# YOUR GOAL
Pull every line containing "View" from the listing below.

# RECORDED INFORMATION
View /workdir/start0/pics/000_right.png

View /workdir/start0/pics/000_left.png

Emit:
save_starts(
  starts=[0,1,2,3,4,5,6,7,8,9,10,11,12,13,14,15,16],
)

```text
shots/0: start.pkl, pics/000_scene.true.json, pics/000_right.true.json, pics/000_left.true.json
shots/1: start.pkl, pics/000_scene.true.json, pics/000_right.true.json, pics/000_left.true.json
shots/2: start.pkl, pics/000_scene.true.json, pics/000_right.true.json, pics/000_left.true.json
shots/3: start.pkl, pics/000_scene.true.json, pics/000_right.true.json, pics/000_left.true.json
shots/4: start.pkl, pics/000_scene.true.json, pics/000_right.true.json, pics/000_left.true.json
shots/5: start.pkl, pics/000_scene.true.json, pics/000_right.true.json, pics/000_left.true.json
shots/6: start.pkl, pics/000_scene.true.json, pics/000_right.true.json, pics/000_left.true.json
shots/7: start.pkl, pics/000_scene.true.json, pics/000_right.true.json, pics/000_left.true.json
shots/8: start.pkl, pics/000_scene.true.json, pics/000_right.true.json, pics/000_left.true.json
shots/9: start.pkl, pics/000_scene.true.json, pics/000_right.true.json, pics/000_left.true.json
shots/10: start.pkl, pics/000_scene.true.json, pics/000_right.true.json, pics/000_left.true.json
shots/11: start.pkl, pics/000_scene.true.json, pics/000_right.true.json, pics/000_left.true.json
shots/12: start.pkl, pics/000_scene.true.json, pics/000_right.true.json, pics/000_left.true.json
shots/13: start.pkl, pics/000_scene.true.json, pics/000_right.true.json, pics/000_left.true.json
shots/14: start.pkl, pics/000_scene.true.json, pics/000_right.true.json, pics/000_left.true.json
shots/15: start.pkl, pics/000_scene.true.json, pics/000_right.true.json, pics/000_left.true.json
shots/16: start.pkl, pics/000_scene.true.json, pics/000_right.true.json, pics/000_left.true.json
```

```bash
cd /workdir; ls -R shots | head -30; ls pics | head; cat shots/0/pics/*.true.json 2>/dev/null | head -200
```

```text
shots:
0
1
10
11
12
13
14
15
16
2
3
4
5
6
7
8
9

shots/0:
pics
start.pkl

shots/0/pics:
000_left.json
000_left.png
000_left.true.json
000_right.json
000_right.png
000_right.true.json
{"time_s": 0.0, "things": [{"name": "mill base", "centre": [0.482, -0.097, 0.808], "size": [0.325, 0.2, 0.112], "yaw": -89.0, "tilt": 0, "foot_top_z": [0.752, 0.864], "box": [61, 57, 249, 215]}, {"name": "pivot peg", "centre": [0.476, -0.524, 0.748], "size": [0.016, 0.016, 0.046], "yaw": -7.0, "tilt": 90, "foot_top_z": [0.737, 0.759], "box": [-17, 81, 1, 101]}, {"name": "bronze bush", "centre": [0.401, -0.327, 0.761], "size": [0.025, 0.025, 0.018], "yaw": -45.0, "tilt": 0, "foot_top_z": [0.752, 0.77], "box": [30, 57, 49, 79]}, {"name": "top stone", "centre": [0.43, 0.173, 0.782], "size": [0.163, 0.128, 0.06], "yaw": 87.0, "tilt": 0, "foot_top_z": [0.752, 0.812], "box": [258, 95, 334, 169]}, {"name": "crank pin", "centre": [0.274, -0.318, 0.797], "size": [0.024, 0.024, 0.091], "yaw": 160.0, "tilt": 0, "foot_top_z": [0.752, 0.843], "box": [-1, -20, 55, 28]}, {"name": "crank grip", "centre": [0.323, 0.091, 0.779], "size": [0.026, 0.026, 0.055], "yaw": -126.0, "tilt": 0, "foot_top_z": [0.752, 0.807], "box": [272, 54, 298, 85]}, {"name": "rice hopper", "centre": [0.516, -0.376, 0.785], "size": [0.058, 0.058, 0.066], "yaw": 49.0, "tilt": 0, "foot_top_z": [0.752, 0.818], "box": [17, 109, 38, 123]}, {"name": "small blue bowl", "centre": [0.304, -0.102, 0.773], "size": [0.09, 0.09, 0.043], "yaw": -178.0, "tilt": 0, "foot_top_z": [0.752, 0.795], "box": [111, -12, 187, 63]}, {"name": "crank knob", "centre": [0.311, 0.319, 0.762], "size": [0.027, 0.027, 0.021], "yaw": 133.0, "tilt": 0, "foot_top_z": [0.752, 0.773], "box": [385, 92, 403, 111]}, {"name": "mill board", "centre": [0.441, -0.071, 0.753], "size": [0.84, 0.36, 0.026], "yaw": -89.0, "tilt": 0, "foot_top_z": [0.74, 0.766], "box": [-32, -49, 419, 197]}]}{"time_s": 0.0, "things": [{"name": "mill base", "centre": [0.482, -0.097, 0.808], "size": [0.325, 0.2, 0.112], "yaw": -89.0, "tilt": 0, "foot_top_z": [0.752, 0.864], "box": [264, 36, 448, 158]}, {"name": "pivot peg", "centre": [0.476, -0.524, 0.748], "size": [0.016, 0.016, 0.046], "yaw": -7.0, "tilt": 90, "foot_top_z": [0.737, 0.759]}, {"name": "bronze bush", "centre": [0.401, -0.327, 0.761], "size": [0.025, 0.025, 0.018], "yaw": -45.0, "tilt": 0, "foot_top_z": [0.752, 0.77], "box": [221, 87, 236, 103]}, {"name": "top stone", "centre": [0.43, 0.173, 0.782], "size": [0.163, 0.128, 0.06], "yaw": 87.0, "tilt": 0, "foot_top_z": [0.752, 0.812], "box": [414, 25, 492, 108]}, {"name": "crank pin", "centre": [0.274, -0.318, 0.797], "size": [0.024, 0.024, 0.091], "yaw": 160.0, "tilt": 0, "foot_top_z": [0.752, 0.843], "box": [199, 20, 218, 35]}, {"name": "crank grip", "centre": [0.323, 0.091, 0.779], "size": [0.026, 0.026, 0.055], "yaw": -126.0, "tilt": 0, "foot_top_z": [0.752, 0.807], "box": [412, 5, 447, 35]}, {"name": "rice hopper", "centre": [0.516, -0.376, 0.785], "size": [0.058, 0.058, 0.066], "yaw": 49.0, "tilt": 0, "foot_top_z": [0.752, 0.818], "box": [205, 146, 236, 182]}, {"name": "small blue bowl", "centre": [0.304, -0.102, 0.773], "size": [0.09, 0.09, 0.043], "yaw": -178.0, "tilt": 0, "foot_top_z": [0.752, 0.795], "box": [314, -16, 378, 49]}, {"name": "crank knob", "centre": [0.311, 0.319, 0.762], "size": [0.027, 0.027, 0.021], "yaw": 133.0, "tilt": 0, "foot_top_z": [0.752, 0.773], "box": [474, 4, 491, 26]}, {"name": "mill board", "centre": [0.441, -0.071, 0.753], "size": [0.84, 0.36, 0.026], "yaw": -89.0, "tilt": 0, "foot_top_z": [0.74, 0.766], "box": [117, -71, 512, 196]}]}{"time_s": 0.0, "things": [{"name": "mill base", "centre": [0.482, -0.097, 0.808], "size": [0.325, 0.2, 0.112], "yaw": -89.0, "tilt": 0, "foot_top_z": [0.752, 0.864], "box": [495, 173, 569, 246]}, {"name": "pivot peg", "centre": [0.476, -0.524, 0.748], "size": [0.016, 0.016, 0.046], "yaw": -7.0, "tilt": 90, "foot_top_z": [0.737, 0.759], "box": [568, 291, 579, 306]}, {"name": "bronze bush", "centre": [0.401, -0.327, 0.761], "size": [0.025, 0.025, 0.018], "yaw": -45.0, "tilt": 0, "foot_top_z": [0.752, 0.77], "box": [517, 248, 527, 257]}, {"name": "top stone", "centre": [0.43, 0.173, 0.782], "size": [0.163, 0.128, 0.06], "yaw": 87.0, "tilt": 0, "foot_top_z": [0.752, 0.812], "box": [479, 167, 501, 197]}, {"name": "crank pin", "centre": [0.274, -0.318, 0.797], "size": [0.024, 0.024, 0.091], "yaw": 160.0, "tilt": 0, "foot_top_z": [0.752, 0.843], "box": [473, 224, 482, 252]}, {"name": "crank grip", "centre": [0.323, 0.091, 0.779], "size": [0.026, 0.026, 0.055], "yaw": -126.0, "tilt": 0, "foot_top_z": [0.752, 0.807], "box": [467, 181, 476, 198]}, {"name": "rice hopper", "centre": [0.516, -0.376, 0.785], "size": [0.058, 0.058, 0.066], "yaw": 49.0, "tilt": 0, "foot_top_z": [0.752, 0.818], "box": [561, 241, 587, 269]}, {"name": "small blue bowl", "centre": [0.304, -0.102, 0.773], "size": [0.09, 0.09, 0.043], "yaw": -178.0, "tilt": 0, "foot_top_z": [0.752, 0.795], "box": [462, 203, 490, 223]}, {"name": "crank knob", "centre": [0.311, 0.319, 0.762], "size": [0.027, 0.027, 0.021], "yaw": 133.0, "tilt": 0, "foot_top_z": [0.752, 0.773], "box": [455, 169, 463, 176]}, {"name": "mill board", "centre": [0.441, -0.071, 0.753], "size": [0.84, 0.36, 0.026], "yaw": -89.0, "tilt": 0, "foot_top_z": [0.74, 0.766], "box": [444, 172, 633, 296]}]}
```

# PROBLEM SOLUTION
View /workdir/start0/pics/000_right.png
View /workdir/start0/pics/000_left.png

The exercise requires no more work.